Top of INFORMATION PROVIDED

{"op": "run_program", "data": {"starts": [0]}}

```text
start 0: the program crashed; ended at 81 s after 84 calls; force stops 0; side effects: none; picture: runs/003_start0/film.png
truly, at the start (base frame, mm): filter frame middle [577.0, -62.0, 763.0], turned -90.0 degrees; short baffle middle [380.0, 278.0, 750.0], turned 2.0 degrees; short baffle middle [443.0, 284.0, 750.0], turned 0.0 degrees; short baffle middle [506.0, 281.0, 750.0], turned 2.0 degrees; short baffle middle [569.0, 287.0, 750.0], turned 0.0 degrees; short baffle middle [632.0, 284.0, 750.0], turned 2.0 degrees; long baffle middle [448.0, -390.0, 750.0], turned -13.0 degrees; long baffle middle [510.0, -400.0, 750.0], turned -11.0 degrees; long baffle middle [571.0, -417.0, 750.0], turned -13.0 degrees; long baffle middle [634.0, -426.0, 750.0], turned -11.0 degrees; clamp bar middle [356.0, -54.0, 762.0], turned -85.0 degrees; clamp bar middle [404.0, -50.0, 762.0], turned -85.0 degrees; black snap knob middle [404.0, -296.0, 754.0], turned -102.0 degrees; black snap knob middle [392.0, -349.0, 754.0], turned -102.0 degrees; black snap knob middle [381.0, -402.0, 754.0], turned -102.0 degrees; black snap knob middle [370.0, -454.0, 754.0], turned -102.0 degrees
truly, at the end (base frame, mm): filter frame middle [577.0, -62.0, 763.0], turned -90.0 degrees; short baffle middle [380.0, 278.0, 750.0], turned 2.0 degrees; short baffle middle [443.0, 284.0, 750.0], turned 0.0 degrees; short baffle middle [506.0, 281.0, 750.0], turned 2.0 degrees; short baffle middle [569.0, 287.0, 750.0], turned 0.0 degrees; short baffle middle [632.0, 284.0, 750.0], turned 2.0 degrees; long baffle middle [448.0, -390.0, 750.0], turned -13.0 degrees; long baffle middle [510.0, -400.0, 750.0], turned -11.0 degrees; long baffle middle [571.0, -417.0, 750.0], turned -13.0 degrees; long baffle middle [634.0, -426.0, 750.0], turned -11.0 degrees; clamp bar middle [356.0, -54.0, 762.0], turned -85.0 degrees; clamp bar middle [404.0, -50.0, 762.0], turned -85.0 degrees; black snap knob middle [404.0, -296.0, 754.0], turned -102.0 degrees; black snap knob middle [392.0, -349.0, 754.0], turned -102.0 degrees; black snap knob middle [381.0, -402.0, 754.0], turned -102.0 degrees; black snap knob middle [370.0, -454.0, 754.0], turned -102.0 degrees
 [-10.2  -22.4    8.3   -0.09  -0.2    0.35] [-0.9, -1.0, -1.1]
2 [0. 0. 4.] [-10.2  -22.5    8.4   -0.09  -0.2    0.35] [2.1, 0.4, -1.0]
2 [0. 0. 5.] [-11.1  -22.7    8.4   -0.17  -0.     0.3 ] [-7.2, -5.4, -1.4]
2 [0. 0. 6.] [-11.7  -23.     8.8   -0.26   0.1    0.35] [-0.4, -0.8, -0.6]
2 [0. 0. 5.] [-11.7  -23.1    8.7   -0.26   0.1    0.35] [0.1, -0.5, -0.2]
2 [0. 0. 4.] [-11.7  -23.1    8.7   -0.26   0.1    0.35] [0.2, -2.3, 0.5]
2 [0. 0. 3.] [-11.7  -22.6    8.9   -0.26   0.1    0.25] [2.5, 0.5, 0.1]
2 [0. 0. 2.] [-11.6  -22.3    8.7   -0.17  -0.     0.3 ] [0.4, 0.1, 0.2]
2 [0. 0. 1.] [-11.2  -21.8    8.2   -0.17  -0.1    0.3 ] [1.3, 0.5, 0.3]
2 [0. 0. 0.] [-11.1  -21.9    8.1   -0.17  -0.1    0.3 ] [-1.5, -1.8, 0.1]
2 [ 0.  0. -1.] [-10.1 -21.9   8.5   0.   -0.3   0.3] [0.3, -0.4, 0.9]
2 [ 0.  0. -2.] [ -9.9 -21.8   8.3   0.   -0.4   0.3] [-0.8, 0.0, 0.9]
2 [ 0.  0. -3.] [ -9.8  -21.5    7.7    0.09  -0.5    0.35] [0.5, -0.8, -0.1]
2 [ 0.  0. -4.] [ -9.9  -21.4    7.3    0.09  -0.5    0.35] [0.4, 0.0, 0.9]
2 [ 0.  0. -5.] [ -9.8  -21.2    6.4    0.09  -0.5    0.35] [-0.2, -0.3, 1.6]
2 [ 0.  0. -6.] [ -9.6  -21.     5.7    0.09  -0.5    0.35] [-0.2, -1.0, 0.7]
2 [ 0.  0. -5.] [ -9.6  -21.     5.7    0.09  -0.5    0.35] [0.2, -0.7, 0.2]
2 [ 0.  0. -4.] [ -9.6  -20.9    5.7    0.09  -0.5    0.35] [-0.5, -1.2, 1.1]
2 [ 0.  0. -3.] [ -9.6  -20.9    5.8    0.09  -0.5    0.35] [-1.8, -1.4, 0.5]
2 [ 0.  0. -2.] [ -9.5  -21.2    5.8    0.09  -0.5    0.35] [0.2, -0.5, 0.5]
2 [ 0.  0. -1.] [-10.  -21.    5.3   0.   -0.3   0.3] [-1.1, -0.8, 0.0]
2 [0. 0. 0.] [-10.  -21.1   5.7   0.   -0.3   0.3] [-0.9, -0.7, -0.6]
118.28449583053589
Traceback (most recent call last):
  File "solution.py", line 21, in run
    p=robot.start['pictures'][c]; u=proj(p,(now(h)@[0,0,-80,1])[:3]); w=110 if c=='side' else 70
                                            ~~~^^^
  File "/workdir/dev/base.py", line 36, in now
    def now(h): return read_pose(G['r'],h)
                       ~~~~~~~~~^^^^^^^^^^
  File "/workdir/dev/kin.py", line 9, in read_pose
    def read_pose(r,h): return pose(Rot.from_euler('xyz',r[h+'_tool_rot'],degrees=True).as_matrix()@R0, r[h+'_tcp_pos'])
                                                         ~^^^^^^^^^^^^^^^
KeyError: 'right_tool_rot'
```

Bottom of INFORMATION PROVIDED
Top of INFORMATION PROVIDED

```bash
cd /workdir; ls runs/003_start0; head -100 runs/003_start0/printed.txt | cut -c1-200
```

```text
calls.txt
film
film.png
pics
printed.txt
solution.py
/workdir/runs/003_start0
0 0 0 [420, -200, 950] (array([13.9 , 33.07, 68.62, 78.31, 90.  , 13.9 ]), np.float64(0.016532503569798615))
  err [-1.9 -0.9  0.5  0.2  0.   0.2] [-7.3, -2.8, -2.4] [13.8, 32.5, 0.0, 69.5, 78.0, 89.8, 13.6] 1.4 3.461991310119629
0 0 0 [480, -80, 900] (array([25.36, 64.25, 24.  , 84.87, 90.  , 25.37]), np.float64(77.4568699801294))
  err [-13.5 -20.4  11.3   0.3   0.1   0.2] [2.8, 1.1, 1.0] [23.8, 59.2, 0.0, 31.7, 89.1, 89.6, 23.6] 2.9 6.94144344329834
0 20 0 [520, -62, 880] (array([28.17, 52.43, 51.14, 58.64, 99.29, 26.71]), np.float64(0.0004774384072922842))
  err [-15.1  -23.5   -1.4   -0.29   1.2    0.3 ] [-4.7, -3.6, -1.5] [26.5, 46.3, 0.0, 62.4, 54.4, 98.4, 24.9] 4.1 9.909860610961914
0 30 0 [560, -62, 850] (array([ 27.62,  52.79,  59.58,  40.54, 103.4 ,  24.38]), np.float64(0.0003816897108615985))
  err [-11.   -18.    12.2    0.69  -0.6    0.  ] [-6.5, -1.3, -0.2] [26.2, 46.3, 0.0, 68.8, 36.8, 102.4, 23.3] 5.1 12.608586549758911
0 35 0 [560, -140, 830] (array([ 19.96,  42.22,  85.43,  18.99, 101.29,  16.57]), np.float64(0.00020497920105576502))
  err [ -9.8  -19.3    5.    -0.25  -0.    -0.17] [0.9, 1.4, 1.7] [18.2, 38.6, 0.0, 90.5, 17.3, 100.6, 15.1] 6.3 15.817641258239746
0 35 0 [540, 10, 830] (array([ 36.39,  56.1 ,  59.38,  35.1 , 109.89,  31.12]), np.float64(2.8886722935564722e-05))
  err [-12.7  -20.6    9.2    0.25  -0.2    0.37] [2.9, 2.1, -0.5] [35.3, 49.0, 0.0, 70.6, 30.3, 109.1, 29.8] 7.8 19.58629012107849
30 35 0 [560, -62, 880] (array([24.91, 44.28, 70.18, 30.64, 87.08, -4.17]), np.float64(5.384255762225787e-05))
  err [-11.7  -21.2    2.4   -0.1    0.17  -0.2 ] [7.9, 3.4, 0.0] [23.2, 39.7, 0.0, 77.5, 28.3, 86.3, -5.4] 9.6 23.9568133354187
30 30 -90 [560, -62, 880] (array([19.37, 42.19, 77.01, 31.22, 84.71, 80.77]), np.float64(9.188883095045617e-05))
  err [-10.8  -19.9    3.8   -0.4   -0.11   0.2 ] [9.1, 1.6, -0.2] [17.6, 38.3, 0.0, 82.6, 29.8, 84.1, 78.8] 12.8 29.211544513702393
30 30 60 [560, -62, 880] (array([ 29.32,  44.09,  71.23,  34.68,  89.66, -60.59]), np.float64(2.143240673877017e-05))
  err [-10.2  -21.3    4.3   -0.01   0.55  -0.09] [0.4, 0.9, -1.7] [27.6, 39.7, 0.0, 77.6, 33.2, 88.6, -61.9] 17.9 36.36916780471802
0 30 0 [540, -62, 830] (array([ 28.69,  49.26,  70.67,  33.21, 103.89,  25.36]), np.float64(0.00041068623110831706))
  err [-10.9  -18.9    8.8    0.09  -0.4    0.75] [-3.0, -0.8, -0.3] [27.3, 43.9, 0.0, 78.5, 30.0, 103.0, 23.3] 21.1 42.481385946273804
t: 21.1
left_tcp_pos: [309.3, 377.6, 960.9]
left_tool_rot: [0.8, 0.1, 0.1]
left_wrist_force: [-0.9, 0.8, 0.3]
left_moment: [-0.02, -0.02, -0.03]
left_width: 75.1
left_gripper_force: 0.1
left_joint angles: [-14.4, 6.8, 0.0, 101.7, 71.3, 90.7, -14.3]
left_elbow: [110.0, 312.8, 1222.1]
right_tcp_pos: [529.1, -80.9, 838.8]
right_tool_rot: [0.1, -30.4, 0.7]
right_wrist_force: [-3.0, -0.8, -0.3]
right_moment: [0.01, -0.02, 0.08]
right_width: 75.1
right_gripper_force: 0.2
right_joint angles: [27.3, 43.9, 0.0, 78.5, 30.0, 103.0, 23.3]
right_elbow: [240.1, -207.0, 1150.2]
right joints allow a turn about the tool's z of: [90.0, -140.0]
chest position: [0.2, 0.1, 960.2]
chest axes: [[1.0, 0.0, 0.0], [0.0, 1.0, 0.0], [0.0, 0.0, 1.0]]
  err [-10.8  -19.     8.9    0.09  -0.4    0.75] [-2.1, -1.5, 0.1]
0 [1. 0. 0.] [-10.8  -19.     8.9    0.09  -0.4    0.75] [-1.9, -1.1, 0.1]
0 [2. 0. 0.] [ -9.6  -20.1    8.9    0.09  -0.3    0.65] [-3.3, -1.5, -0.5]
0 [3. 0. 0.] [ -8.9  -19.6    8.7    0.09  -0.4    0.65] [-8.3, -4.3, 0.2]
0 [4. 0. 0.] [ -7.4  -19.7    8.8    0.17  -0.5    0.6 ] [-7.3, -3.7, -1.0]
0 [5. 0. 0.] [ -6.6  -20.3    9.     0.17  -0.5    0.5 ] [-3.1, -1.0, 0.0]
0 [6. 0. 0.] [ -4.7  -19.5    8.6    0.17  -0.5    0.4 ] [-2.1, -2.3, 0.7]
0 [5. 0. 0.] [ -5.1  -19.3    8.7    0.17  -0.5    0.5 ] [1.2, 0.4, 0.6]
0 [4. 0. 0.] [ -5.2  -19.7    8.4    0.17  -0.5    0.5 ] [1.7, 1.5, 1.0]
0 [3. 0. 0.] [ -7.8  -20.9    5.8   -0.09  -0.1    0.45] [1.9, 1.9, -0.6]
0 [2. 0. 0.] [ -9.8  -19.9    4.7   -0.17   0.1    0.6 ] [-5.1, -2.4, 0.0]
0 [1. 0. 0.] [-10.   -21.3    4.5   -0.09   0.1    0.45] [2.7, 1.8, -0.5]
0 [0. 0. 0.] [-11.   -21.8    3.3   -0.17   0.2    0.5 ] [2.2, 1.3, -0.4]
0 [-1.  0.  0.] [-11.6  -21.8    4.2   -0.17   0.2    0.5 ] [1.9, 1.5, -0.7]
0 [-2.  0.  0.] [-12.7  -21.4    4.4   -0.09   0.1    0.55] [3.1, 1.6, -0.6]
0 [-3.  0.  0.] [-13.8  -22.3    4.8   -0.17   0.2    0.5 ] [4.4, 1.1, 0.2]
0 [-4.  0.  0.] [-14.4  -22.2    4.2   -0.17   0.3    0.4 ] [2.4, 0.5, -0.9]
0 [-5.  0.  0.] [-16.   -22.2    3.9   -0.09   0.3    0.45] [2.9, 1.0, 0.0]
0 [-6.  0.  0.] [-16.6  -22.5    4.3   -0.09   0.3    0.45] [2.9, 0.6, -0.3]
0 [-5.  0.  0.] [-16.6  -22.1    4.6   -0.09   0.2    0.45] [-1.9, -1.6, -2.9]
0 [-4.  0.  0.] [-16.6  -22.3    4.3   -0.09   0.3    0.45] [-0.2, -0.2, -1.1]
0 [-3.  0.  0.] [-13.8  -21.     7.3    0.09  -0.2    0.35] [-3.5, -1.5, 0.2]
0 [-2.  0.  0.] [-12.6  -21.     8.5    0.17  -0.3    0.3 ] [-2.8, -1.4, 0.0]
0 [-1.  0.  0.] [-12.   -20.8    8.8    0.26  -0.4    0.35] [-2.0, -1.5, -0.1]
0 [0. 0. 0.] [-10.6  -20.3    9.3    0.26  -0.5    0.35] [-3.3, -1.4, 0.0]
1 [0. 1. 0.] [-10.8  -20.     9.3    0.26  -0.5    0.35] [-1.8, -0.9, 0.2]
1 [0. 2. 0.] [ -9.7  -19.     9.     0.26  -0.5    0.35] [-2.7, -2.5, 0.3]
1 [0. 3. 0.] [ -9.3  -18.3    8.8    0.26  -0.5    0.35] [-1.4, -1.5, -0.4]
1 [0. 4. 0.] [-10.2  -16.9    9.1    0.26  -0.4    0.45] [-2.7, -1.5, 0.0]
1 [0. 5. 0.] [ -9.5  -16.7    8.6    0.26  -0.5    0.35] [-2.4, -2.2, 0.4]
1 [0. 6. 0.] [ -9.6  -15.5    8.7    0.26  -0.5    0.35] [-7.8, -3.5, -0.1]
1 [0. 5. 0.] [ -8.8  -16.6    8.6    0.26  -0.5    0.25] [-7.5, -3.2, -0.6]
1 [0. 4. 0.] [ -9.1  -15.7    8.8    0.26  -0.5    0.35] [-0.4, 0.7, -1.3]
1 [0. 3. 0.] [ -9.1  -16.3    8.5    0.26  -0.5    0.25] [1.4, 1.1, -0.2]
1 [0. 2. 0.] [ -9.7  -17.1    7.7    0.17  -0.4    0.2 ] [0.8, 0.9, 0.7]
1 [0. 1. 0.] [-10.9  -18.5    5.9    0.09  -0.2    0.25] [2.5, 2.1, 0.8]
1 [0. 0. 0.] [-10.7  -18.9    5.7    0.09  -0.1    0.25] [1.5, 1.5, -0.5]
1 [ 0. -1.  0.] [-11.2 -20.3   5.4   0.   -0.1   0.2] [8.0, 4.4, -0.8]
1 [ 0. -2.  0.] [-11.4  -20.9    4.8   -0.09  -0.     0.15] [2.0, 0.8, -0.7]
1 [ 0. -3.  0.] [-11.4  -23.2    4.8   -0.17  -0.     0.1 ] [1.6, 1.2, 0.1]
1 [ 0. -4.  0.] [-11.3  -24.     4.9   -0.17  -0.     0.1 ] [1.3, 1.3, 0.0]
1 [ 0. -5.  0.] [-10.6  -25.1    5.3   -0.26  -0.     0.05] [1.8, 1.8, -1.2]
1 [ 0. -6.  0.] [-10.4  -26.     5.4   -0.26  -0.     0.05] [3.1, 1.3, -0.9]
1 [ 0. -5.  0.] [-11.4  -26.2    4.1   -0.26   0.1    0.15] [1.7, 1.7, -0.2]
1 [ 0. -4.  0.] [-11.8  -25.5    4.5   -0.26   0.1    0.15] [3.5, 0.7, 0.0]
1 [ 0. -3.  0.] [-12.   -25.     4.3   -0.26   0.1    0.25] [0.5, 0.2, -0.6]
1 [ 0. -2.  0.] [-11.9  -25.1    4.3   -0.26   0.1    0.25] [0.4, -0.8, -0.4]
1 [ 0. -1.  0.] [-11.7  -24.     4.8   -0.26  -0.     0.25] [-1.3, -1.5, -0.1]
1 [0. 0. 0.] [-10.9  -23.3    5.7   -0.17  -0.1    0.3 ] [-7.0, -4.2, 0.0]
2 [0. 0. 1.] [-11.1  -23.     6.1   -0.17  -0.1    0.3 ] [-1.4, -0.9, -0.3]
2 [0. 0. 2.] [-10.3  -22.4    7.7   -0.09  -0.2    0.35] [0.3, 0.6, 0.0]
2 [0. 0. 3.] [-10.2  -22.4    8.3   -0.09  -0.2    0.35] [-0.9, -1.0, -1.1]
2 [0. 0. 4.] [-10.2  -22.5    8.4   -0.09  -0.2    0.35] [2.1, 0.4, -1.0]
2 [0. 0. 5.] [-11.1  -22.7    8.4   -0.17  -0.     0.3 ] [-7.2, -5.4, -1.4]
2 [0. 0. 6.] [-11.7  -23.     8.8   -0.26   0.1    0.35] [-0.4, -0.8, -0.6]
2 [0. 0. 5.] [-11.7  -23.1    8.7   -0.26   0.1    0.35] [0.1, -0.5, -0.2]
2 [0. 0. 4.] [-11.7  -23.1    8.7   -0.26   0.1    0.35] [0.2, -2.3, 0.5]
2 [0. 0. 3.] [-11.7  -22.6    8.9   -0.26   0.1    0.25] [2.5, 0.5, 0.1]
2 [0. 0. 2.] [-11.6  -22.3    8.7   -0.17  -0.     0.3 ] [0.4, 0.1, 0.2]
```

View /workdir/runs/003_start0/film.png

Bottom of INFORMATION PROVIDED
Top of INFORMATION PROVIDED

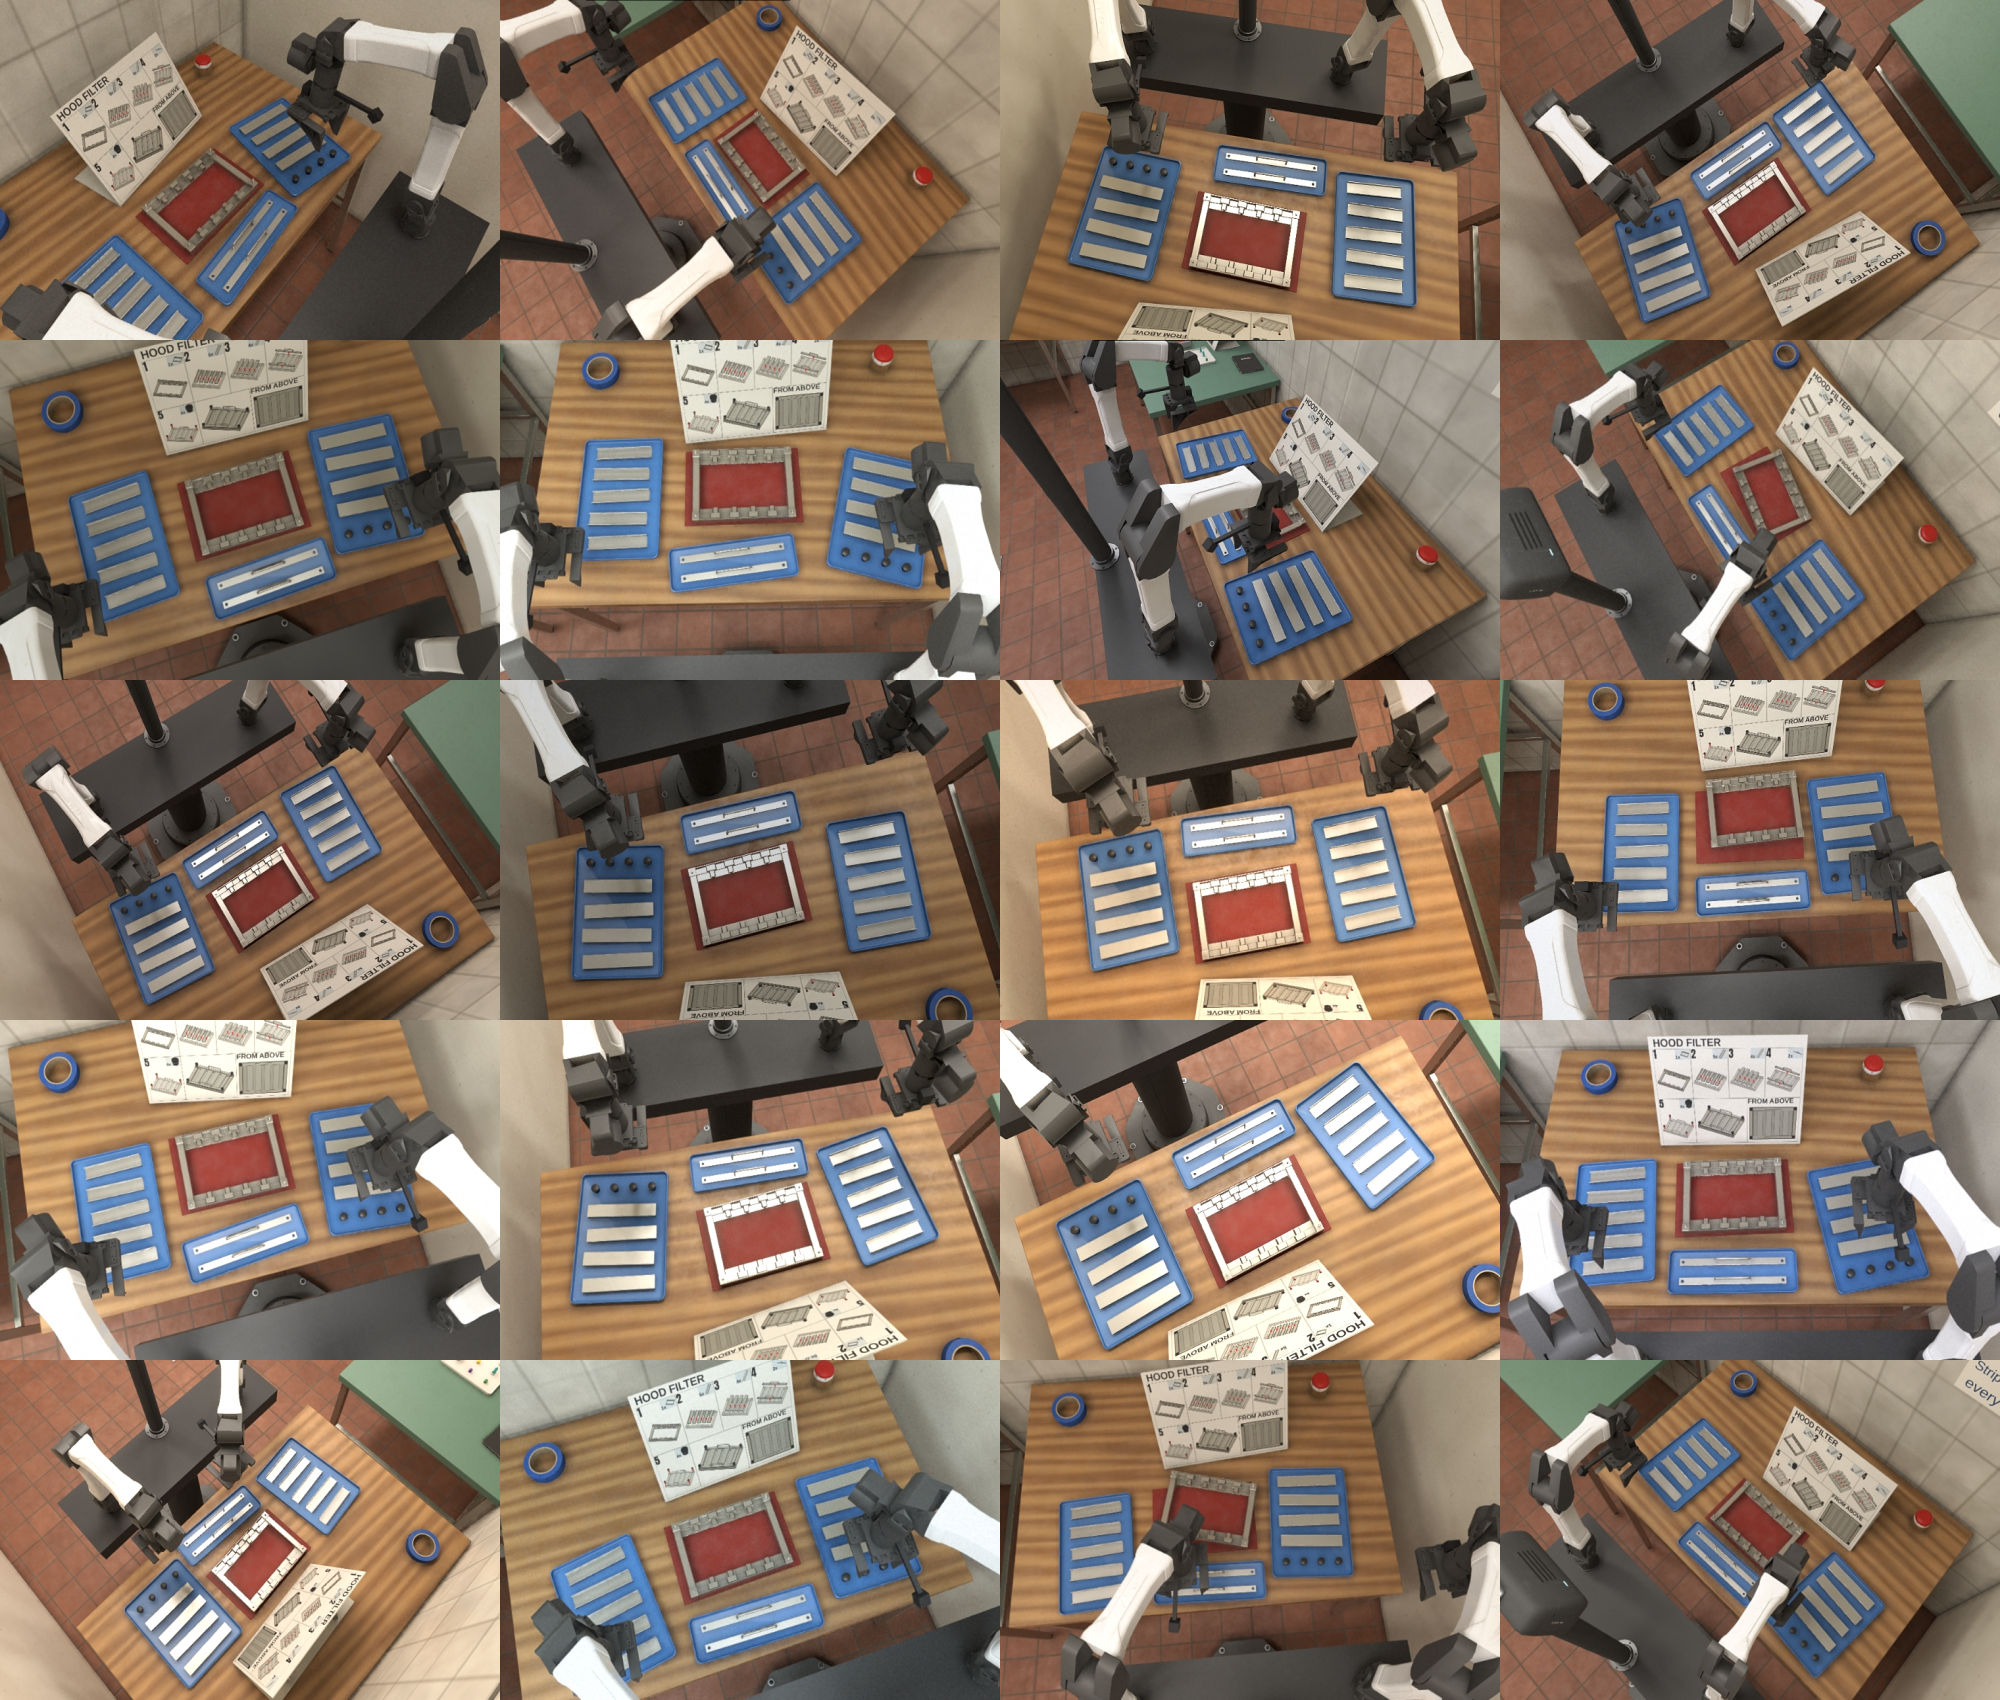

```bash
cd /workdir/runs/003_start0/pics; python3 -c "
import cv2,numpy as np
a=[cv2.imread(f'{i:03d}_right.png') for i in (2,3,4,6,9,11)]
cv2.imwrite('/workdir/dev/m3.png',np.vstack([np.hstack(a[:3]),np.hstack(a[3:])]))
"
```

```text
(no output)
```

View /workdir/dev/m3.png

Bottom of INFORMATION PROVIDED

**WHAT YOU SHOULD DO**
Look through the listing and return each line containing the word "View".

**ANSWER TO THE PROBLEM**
View /workdir/runs/003_start0/film.png
View /workdir/dev/m3.png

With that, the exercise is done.